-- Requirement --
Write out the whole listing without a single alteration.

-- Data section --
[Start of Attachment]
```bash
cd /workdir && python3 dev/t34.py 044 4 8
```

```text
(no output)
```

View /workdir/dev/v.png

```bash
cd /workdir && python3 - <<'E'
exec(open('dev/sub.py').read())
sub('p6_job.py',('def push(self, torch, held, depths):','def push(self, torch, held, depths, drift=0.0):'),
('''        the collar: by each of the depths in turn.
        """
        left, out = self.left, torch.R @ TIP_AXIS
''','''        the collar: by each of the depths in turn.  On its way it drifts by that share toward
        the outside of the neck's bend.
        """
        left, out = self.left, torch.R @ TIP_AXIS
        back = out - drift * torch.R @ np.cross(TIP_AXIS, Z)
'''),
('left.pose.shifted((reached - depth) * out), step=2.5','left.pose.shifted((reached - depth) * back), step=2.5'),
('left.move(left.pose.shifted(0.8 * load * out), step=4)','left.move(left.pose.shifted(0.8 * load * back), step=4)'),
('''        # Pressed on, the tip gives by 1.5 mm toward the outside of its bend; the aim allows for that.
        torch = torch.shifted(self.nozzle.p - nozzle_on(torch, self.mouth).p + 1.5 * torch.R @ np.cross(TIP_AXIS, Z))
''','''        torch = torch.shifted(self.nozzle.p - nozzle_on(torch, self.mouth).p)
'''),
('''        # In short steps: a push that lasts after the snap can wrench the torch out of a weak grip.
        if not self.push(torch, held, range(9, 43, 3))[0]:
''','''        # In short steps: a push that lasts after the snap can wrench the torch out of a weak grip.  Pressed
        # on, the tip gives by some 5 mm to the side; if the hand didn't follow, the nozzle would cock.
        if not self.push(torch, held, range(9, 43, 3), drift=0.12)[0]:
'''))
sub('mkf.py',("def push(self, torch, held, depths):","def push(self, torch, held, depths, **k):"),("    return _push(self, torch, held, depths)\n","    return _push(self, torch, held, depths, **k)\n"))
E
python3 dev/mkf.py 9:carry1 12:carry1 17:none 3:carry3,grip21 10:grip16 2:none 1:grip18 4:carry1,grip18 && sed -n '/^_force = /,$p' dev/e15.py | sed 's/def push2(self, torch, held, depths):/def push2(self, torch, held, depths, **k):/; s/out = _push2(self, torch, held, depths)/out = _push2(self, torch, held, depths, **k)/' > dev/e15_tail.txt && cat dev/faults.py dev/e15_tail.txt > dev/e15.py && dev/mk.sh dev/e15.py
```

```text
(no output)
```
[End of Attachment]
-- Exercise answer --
```bash
cd /workdir && python3 dev/t34.py 044 4 8
```

```text
(no output)
```

View /workdir/dev/v.png

```bash
cd /workdir && python3 - <<'E'
exec(open('dev/sub.py').read())
sub('p6_job.py',('def push(self, torch, held, depths):','def push(self, torch, held, depths, drift=0.0):'),
('''        the collar: by each of the depths in turn.
        """
        left, out = self.left, torch.R @ TIP_AXIS
''','''        the collar: by each of the depths in turn.  On its way it drifts by that share toward
        the outside of the neck's bend.
        """
        left, out = self.left, torch.R @ TIP_AXIS
        back = out - drift * torch.R @ np.cross(TIP_AXIS, Z)
'''),
('left.pose.shifted((reached - depth) * out), step=2.5','left.pose.shifted((reached - depth) * back), step=2.5'),
('left.move(left.pose.shifted(0.8 * load * out), step=4)','left.move(left.pose.shifted(0.8 * load * back), step=4)'),
('''        # Pressed on, the tip gives by 1.5 mm toward the outside of its bend; the aim allows for that.
        torch = torch.shifted(self.nozzle.p - nozzle_on(torch, self.mouth).p + 1.5 * torch.R @ np.cross(TIP_AXIS, Z))
''','''        torch = torch.shifted(self.nozzle.p - nozzle_on(torch, self.mouth).p)
'''),
('''        # In short steps: a push that lasts after the snap can wrench the torch out of a weak grip.
        if not self.push(torch, held, range(9, 43, 3))[0]:
''','''        # In short steps: a push that lasts after the snap can wrench the torch out of a weak grip.  Pressed
        # on, the tip gives by some 5 mm to the side; if the hand didn't follow, the nozzle would cock.
        if not self.push(torch, held, range(9, 43, 3), drift=0.12)[0]:
'''))
sub('mkf.py',("def push(self, torch, held, depths):","def push(self, torch, held, depths, **k):"),("    return _push(self, torch, held, depths)\n","    return _push(self, torch, held, depths, **k)\n"))
E
python3 dev/mkf.py 9:carry1 12:carry1 17:none 3:carry3,grip21 10:grip16 2:none 1:grip18 4:carry1,grip18 && sed -n '/^_force = /,$p' dev/e15.py | sed 's/def push2(self, torch, held, depths):/def push2(self, torch, held, depths, **k):/; s/out = _push2(self, torch, held, depths)/out = _push2(self, torch, held, depths, **k)/' > dev/e15_tail.txt && cat dev/faults.py dev/e15_tail.txt > dev/e15.py && dev/mk.sh dev/e15.py
```

```text
(no output)
```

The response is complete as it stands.